The safety and scientific validity of this study is the responsibility of the study sponsor and investigators. Listing a study does not mean it has been evaluated by the U.S. Federal Government. Read our disclaimer for details.
 
ClinicalTrials.gov Identifier: NCT03216902
Recruitment Status : Completed
First Posted : July 13, 2017
Results First Posted : October 23, 2020
Last Update Posted : October 23, 2020
Sponsor:
Information provided by (Responsible Party):
Santen Inc.

Brief Summary:

Treatment of elevated pressure in the eye (Intraocular pressure, or 'IOP') with eye drop medications has been shown to be effective in delaying or preventing the progression of glaucoma, and it is the only proven method for reducing the risk of glaucomatous visual field loss.

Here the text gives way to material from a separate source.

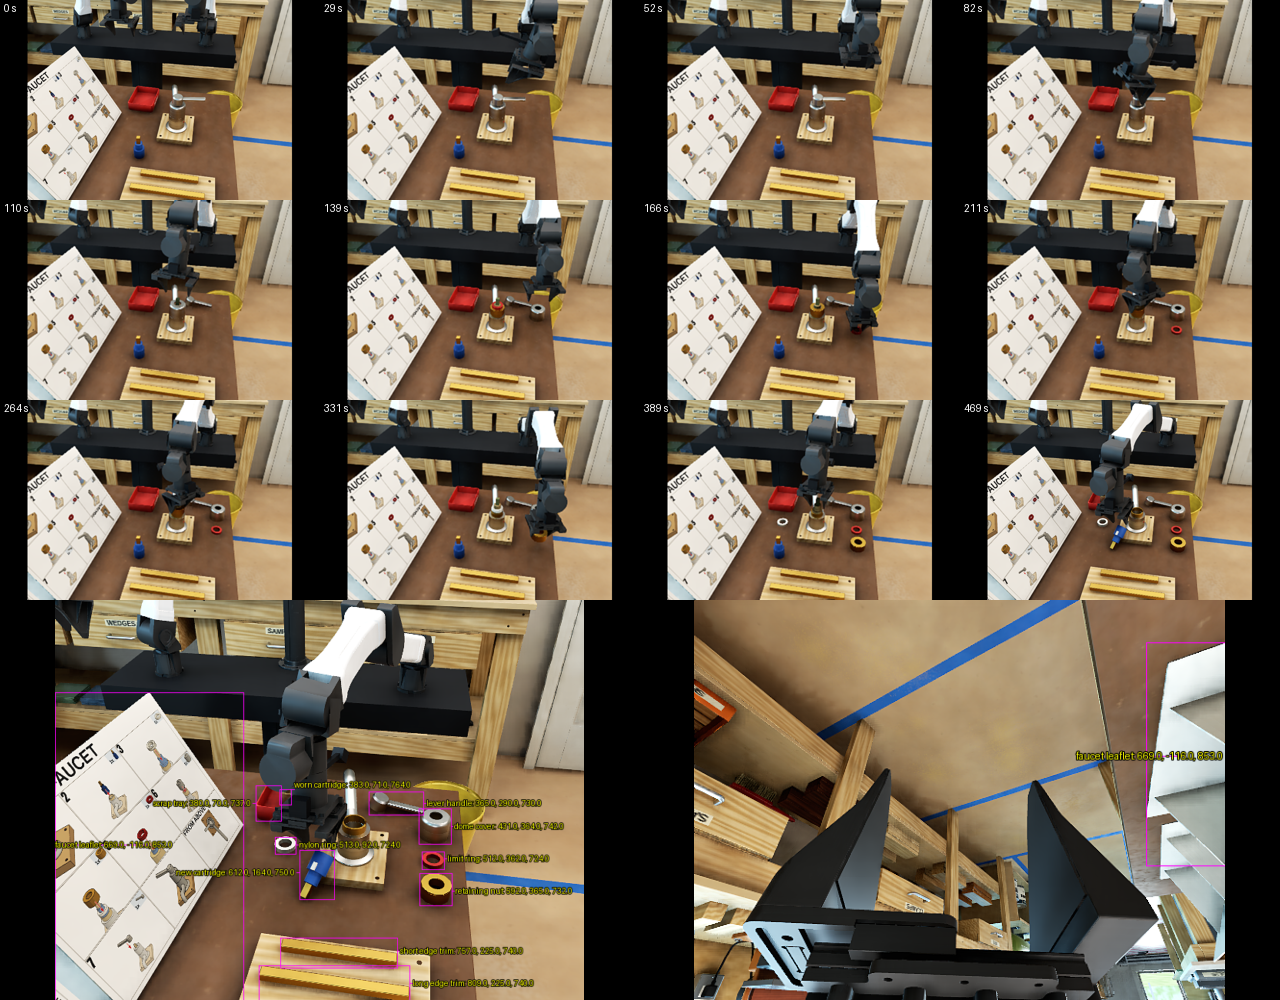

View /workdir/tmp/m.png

This study is being conducted to determine how well DE-126 ophthalmic solution works (efficacy) in safely lowering IOP when dosed as topical eyedrops. This study will evaluate the safety and efficacy of four (4) concentrations of DE-126, when compared with latanoprost (0.005%) eye drops in patients with primary open-angle glaucoma or ocular hypertension.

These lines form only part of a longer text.